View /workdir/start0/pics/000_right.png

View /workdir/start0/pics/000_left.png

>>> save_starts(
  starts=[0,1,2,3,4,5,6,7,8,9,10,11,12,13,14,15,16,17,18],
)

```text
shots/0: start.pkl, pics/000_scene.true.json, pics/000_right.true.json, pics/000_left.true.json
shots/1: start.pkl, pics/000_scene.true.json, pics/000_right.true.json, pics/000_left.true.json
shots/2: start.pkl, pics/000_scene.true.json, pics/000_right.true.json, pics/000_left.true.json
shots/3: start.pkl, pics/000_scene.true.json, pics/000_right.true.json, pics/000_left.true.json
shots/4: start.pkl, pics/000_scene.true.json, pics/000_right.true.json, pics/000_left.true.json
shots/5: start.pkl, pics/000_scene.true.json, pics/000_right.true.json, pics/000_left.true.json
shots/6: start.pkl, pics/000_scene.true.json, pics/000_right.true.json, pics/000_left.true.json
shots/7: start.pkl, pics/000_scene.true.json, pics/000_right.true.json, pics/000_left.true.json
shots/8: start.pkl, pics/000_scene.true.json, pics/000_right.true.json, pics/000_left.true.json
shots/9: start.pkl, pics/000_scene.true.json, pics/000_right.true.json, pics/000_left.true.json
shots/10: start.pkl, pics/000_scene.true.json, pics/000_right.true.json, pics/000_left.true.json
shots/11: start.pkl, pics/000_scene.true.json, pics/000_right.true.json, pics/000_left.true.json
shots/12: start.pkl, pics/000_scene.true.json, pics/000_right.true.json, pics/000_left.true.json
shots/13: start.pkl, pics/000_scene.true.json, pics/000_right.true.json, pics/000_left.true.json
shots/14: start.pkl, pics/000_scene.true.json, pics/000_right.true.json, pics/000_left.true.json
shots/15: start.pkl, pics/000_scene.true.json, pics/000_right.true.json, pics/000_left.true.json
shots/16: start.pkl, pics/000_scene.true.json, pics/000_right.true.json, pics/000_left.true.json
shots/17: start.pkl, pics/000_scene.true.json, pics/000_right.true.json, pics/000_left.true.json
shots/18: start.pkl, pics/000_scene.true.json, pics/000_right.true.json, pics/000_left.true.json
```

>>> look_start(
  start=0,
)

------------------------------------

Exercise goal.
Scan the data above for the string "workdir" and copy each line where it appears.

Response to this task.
View /workdir/start0/pics/000_right.png
View /workdir/start0/pics/000_left.png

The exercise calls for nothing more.